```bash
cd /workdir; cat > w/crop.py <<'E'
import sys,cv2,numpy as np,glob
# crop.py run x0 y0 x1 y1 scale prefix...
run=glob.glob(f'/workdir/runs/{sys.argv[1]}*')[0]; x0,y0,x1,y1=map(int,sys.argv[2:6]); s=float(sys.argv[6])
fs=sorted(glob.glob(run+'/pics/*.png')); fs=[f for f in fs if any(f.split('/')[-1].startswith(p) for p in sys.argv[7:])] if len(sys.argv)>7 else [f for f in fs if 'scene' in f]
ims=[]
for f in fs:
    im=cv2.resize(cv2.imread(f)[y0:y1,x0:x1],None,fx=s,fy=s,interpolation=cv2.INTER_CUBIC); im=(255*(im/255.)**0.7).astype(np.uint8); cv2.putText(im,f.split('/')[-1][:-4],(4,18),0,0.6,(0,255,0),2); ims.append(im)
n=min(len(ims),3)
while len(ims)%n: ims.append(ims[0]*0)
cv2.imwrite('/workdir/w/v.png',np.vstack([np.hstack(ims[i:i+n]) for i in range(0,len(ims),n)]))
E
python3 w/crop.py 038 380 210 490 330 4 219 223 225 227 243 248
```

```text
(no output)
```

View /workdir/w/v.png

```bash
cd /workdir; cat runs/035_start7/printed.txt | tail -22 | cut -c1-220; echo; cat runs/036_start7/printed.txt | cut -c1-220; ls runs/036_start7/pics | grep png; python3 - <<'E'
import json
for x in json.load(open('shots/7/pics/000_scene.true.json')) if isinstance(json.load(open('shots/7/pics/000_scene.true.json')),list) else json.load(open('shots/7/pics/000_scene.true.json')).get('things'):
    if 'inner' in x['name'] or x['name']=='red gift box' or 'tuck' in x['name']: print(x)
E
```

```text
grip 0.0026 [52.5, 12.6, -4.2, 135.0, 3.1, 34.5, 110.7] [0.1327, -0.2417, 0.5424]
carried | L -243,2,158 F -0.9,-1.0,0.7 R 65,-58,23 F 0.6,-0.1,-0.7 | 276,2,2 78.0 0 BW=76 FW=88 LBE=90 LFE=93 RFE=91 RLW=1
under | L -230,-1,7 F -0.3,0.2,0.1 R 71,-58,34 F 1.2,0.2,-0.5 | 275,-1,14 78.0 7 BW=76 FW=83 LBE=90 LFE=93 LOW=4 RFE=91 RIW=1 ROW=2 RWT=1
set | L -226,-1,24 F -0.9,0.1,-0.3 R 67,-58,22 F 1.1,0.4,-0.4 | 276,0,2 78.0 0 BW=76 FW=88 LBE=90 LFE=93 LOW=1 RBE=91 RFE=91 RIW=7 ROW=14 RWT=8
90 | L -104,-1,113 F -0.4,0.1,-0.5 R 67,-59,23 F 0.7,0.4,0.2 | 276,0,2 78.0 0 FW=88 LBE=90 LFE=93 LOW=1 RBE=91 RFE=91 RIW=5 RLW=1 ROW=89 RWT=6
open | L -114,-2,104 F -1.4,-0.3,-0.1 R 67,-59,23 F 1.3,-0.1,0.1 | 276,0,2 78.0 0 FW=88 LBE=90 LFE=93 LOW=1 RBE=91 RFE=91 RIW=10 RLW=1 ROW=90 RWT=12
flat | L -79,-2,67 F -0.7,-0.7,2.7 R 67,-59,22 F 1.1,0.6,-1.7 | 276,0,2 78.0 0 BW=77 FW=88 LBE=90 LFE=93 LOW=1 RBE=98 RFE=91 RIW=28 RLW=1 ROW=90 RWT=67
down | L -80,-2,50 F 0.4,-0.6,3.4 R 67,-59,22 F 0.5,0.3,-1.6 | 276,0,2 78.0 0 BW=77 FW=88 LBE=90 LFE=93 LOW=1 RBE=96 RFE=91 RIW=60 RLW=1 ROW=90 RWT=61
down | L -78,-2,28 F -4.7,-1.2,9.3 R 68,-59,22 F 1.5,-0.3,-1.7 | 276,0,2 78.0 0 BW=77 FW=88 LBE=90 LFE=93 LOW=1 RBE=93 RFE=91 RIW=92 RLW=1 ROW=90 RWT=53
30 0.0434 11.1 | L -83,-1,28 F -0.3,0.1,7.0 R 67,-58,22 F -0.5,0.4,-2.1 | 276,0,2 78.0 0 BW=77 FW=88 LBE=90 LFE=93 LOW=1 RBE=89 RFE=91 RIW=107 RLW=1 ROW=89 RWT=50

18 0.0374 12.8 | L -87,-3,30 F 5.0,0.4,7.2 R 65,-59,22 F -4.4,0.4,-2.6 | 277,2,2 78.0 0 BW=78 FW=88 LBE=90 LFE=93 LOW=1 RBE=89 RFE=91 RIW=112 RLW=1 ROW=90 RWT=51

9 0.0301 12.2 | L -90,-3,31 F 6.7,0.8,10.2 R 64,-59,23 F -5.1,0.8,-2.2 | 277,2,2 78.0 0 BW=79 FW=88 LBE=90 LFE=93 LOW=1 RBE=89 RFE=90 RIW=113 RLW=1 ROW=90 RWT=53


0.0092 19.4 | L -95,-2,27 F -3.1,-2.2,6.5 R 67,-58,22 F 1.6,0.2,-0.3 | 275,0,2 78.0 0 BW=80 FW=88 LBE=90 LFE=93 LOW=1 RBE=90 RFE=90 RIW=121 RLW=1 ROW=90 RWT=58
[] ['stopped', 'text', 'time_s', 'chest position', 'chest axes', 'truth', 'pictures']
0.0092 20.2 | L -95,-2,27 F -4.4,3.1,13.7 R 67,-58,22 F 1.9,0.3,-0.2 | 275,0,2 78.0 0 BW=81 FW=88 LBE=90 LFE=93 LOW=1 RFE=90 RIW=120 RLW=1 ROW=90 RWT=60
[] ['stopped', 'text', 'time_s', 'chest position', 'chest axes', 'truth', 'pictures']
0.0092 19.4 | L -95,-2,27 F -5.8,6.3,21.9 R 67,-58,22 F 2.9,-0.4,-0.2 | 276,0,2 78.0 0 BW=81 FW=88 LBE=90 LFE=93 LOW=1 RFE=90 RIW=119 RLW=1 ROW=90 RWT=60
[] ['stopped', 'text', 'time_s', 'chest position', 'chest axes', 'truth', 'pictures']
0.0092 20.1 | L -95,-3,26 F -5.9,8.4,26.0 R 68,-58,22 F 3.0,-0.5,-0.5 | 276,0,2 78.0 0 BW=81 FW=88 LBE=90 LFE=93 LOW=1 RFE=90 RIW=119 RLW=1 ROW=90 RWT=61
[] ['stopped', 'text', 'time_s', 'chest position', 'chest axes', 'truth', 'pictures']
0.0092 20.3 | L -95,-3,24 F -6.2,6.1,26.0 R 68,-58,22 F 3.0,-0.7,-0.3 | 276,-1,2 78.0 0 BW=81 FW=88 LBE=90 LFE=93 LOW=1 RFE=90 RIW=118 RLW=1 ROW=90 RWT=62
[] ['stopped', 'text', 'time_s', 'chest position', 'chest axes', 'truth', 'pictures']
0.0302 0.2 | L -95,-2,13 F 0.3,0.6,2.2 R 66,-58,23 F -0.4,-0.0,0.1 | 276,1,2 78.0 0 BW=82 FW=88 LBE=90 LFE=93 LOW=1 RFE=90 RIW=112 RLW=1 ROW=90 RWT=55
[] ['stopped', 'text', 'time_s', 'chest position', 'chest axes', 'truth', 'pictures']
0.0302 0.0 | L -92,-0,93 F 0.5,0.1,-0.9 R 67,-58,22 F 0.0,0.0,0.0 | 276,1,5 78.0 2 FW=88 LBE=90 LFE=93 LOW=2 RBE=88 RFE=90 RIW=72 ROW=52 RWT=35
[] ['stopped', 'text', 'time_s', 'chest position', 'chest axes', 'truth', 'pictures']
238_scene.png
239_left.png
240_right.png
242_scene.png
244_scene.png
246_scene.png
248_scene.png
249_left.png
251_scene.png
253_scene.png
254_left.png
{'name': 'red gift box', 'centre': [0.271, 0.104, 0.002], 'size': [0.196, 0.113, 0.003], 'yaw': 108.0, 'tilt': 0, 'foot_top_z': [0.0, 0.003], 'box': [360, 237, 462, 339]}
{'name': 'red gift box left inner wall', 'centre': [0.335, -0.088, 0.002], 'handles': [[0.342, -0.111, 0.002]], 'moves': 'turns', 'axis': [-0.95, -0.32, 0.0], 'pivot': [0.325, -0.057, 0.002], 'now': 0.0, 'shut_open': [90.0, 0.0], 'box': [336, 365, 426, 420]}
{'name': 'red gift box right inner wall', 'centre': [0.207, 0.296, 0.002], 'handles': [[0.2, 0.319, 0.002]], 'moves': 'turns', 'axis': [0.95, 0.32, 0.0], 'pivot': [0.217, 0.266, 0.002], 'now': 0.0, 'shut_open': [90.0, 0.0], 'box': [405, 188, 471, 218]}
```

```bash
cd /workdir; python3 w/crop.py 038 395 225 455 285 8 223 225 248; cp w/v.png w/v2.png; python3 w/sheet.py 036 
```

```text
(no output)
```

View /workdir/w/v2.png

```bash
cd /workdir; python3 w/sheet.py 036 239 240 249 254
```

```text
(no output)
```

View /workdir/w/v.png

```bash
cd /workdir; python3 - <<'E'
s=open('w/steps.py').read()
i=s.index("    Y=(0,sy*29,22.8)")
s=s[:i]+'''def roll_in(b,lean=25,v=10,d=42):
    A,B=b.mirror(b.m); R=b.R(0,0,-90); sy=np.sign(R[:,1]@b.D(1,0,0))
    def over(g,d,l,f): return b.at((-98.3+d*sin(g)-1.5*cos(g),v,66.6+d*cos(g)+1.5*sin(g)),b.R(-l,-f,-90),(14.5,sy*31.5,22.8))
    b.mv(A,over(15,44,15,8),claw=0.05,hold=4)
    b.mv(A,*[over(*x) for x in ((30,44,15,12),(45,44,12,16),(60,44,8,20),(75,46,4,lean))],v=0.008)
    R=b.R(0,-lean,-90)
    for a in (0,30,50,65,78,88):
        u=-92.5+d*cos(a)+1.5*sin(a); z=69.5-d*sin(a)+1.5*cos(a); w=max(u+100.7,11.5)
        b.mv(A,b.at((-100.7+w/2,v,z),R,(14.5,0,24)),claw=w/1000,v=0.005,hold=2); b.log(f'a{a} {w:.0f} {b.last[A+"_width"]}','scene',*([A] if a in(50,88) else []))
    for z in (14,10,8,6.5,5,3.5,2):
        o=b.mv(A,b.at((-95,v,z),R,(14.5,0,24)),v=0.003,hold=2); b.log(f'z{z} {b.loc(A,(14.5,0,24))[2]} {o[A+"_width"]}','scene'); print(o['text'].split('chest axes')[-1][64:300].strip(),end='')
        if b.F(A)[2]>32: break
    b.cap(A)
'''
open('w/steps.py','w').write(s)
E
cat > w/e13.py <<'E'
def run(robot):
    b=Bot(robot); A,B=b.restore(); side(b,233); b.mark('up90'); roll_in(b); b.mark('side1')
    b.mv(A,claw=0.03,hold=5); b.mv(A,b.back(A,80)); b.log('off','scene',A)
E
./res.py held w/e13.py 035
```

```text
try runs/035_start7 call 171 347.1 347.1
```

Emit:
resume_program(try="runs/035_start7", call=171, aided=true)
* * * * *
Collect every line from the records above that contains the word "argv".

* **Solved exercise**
run=glob.glob(f'/workdir/runs/{sys.argv[1]}*')[0]; x0,y0,x1,y1=map(int,sys.argv[2:6]); s=float(sys.argv[6])
fs=sorted(glob.glob(run+'/pics/*.png')); fs=[f for f in fs if any(f.split('/')[-1].startswith(p) for p in sys.argv[7:])] if len(sys.argv)>7 else [f for f in fs if 'scene' in f]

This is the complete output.